According to an SEC filing, Microsoft says that around 42% of all its outstanding employee options will be covered – and that most Microsoft employees who choose to sell their options will only get a third of the proceeds this year (the rest paid over an unspecified period – but only if they continue to work for the firm).
The company also arranged for workers with “under-water” options, those with strike prices above the current market price, to sell their options immediately under an agreement with JP Morgan. According to the Financial Times, JP Morgan will offer to purchase options covering 650 million shares with exercise prices of between $33 and $59.56/share (those above the current market price).

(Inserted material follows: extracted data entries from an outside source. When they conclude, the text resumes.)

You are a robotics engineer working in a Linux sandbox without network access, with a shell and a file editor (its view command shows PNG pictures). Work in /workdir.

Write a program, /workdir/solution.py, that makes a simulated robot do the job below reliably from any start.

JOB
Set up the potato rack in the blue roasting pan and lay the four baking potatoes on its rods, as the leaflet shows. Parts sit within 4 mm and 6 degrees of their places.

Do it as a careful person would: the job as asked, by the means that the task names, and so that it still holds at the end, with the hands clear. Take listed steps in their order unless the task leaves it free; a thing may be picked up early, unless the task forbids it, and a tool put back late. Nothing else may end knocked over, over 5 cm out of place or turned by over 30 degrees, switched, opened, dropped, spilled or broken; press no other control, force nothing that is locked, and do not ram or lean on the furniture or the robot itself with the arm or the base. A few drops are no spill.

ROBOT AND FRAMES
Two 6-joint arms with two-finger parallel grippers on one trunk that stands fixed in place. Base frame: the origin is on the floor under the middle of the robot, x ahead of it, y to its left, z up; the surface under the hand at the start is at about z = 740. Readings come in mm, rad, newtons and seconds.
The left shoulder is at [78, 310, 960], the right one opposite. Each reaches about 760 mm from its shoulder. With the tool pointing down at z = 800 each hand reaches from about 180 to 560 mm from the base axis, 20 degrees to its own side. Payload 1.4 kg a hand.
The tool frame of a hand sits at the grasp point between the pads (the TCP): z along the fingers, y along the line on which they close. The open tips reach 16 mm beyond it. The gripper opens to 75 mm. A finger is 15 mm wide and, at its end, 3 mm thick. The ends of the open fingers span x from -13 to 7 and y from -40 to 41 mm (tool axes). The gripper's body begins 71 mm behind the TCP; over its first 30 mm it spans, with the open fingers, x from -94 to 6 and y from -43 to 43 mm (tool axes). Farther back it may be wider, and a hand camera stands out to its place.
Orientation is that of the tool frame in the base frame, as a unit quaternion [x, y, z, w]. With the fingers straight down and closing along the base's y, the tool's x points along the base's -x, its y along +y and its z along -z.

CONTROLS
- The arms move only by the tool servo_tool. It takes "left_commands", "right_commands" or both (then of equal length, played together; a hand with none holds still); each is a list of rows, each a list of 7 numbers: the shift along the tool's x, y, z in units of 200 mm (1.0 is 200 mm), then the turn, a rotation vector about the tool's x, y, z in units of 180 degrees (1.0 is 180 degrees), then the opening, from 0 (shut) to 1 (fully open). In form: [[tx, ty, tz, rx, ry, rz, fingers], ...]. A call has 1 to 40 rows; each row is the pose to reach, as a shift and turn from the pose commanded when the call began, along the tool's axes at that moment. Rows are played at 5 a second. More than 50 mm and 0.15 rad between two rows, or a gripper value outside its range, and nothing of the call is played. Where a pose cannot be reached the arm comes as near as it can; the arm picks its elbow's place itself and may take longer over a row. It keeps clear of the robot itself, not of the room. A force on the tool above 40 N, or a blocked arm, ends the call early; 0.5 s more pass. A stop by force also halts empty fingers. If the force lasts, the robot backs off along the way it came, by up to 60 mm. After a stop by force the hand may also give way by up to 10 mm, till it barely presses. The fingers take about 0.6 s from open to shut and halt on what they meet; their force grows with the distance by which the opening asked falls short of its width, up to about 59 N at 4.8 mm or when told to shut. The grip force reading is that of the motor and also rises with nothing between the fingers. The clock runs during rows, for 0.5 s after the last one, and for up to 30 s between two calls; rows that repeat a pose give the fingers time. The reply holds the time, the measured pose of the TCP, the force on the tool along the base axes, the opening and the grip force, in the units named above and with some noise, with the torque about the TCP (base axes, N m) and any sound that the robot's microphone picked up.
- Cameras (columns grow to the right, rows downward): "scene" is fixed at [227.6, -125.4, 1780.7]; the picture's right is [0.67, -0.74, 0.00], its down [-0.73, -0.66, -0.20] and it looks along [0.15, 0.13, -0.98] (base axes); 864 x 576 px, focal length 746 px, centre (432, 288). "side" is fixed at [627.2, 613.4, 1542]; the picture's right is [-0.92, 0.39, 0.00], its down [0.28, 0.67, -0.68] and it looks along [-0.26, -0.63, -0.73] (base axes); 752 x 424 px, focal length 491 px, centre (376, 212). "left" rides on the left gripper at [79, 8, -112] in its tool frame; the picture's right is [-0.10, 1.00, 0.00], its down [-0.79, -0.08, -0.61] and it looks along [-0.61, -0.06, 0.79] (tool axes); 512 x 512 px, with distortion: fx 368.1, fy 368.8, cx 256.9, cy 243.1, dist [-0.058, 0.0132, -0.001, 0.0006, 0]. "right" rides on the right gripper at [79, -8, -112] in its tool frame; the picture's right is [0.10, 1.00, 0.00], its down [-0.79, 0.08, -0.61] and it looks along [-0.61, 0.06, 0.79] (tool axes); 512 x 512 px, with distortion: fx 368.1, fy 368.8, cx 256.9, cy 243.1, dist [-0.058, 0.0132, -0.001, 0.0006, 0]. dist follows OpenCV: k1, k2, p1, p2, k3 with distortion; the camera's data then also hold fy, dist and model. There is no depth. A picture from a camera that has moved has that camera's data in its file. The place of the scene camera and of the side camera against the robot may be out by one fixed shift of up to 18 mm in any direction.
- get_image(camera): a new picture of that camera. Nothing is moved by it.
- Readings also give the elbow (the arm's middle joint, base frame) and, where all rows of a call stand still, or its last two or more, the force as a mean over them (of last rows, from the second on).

JP Morgan will sell 650,000,000 Microsoft shares as part of the arrangement, according to Tuesday’s SEC filing, worth some $18.8 billion at Tuesday’s closing price. However, the bank then expects to buy back “substantially more than half” of the stock, according to the report. The exact amount will depend on the hedging strategy designed to protect it from losses as a result of the option retirement plan, according to the filing.
The bank will receive a fee based on the number of options it buys, though Microsoft did not disclose the size of the fee or the method that would be used to calculate the value of the under-water employee options.
The calculation will be based on the company’s average share price over a 15-day period, with employees being given four weeks to decide whether to accept the offer.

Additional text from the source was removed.